Di sana ada zakat fitrah—bentuk paling nyata dari kepedulian yang dilembagakan dalam ibadah. Sebelum salat dimulai, sebelum takbir dikumandangkan, orang-orang diperintahkan mengingat mereka yang barangkali tak punya apa-apa untuk dirayakan.
Zakat fitrah adalah jalan agar kegembiraan tidak menjadi milik eksklusif mereka yang berkecukupan. Ia adalah titian agar mereka yang serba kekurangan pun ikut duduk dalam satu hamparan hari raya. Ini bukan soal pemberian, tetapi pemulihan.

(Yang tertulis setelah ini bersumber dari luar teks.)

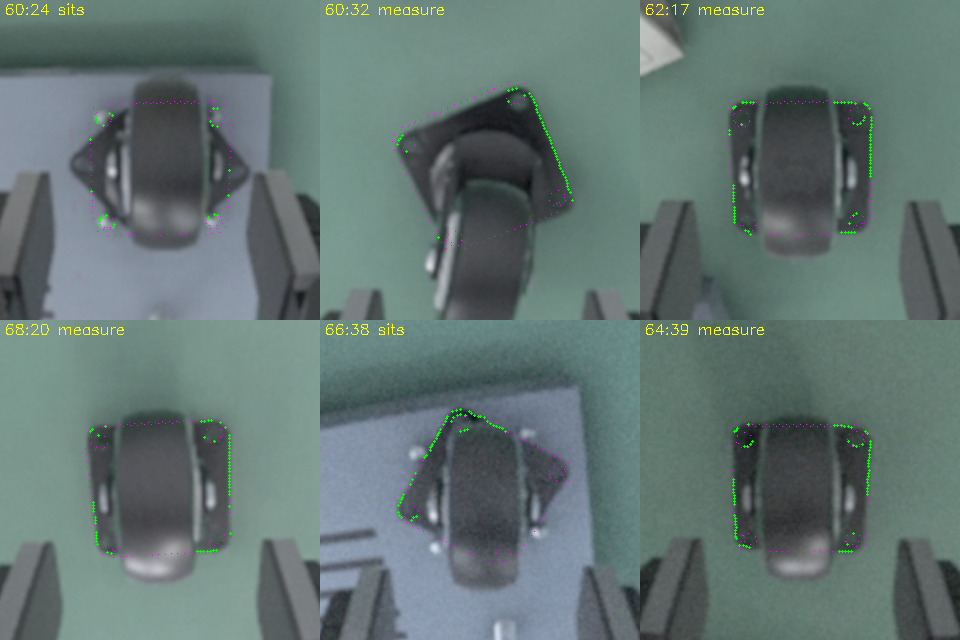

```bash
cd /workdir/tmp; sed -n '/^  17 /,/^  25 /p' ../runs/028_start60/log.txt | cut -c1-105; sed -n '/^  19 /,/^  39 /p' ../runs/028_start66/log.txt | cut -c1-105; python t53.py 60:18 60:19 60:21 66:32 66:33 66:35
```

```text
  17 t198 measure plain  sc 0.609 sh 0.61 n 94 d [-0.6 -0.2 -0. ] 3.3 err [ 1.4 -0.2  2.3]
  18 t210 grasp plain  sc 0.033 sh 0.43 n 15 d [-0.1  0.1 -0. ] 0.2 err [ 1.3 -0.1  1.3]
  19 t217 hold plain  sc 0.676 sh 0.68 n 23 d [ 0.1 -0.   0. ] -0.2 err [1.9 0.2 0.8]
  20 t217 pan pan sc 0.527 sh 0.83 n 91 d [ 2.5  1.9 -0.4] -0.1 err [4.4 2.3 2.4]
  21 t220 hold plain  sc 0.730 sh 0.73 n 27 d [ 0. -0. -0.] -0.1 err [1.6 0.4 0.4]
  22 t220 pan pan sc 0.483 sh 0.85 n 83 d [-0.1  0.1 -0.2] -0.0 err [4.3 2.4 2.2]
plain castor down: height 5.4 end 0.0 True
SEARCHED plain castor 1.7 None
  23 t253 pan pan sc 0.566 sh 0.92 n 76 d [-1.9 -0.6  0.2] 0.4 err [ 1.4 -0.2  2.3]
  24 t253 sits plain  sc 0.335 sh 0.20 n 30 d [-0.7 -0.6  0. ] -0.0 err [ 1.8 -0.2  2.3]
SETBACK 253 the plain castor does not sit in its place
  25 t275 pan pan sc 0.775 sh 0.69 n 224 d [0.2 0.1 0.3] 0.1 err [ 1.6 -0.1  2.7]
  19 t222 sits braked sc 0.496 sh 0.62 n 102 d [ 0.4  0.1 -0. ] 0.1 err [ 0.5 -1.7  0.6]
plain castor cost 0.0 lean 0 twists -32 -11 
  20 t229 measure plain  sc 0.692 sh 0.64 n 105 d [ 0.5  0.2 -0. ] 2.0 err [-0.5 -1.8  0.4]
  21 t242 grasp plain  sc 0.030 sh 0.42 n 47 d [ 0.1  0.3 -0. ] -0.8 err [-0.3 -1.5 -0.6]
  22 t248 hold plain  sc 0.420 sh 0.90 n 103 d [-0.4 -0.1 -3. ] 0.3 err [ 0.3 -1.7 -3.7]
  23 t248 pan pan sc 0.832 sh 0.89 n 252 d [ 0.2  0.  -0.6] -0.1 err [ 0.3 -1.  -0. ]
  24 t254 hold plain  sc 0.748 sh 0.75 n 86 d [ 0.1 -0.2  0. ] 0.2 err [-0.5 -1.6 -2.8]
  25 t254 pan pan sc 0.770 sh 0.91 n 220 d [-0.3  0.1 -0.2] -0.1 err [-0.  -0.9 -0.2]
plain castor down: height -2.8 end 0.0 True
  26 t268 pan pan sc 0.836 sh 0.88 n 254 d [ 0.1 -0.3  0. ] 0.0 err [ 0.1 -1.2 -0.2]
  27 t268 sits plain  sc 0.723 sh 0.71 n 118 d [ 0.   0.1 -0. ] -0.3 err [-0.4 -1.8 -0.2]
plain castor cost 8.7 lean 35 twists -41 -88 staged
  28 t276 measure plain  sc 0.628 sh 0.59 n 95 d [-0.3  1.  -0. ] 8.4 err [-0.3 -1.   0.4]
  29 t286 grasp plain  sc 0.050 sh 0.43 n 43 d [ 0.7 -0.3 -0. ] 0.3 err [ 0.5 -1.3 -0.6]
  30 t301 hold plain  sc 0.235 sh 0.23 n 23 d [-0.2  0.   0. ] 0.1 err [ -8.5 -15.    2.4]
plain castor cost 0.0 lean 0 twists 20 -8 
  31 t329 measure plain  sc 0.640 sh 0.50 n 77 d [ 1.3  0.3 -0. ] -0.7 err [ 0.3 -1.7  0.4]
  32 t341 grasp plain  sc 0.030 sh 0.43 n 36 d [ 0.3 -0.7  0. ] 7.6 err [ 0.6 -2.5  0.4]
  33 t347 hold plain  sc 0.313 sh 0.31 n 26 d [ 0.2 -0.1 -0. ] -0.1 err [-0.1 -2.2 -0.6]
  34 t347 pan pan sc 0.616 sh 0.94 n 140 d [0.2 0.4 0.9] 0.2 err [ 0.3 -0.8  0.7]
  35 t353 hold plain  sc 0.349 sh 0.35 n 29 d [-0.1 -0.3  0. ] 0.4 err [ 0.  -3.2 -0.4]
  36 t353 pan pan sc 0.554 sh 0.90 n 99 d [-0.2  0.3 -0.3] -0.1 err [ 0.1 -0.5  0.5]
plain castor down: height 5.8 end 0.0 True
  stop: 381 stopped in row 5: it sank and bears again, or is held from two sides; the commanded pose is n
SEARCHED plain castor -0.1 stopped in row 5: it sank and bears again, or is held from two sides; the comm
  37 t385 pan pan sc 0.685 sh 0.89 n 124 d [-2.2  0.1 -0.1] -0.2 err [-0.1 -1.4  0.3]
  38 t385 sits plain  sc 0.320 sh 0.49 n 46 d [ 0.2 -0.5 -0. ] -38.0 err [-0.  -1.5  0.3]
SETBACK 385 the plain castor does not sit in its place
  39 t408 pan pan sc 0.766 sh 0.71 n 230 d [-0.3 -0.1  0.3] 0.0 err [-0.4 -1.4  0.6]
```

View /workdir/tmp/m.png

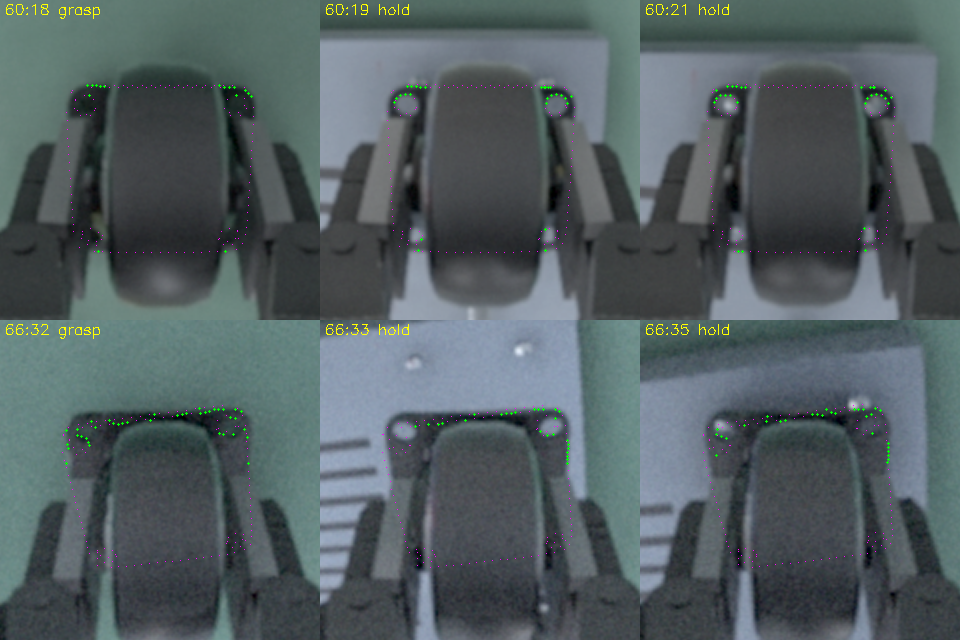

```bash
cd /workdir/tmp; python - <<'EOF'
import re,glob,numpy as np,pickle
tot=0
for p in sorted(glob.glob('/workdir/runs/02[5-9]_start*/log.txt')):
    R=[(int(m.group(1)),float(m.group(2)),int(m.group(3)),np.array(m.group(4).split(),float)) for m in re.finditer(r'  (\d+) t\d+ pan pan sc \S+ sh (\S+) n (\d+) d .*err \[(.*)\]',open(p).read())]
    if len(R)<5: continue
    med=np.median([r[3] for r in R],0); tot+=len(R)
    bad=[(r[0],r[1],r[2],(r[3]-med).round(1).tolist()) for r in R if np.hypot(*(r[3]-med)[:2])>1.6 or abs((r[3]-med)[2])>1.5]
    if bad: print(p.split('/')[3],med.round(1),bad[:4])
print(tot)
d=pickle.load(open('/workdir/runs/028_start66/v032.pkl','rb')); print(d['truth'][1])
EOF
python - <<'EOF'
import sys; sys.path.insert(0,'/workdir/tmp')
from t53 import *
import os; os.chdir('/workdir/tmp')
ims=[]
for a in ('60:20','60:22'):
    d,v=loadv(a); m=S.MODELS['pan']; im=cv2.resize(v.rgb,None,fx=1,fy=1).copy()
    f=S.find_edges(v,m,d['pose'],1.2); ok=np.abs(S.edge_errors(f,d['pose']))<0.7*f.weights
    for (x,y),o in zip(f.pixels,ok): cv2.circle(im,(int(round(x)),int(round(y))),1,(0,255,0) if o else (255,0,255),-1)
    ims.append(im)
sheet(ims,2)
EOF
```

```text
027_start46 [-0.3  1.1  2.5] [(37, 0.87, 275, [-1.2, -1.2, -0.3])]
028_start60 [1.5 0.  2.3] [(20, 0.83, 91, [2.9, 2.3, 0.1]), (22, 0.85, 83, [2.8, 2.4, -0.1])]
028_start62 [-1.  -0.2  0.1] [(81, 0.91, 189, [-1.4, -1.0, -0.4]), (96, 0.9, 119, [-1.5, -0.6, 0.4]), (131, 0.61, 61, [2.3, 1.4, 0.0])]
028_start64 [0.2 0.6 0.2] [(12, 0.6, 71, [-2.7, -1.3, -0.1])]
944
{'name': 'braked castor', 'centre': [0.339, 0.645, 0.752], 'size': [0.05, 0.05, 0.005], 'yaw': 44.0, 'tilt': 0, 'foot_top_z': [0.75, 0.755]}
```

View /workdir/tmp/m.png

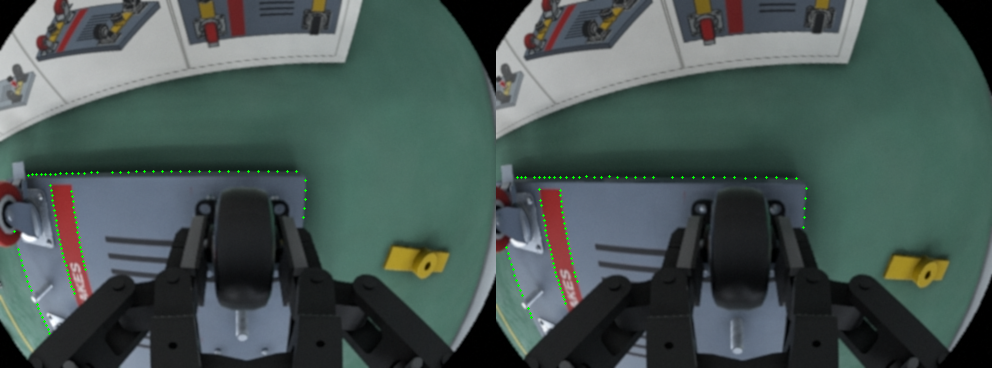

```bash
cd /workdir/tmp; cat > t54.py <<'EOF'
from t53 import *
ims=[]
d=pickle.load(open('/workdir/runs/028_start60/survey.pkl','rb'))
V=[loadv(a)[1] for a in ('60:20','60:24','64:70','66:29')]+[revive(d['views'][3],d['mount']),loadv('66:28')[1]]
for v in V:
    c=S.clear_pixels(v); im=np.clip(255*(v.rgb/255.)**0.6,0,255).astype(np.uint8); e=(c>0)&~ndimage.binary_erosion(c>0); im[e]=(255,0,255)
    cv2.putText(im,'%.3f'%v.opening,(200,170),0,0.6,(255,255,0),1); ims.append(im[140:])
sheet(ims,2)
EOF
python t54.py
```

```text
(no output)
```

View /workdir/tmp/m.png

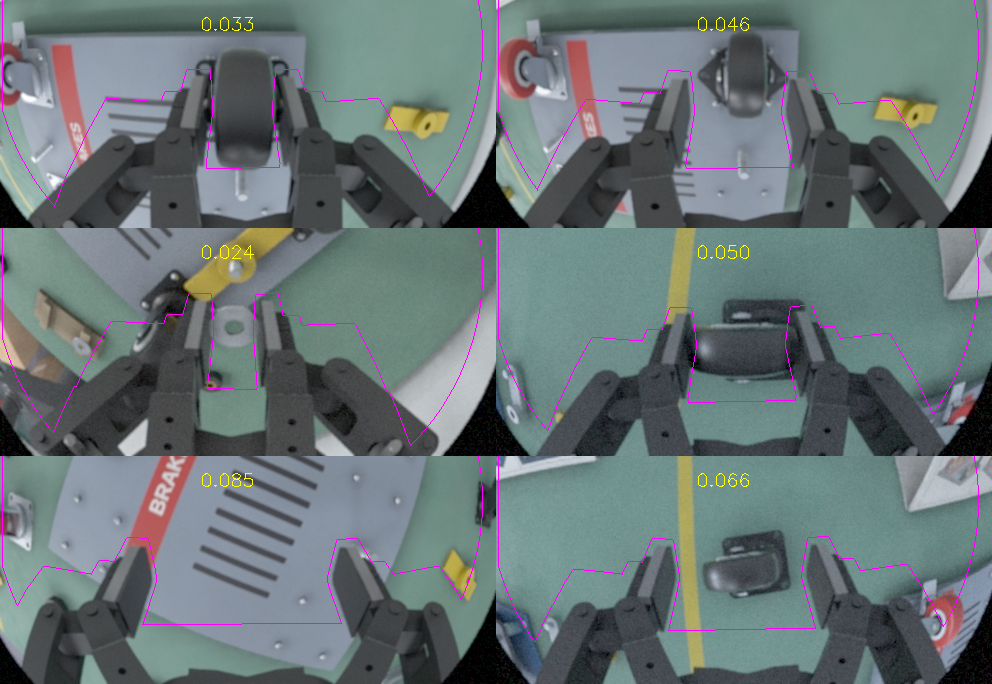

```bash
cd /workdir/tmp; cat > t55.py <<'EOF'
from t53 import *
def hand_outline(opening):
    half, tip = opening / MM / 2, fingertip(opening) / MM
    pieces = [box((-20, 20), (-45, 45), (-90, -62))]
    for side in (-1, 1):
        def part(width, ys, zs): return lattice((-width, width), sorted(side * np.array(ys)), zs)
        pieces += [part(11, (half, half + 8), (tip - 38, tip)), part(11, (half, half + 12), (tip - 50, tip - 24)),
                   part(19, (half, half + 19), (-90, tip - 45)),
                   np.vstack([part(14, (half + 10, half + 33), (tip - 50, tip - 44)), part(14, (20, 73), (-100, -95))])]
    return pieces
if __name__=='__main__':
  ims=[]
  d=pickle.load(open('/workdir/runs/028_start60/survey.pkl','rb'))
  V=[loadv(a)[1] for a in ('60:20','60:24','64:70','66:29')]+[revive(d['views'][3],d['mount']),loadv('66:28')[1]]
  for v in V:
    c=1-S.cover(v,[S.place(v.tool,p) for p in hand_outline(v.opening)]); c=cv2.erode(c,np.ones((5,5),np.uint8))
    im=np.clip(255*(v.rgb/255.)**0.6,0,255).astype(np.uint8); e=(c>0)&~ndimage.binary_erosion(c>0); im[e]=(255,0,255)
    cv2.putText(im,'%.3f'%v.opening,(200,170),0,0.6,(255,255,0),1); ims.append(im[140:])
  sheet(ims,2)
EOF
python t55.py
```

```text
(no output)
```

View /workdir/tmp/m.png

Sebab kegembiraan yang tak adil adalah luka yang tersembunyi. Dan agama tak rela luka itu dibiarkan menganga di tengah gema takbir.
Lalu Idul Adha datang. Hari raya ini dikenang lewat kisah pengorbanan. Tapi agama tak berhenti pada kisah. Ia melangkah lebih jauh: menyuruh menyembelih hewan, dan membagikan dagingnya kepada yang membutuhkan. Ritual ini bukan semata-mata simbol ketakwaan, tetapi juga gerakan sosial yang nyata. Daging qurban tak boleh ditimbun untuk diri sendiri. Ia mesti berpindah tangan, dari yang mampu kepada yang kurang. Dari mereka yang berlebih kepada yang tak punya.
Inilah wajah agama yang seimbang—antara langit dan bumi, antara kesalehan personal dan tanggung jawab sosial. Idul Fitri mengajarkan tentang menahan diri, lalu berbagi. Idul Adha mengajarkan tentang mengorbankan yang dicinta, lalu memberi. Dua-duanya mengajarkan satu hal yang sama: bahwa agama tak pernah mengizinkan kita sampai kepada Tuhan dengan memunggungi sesama.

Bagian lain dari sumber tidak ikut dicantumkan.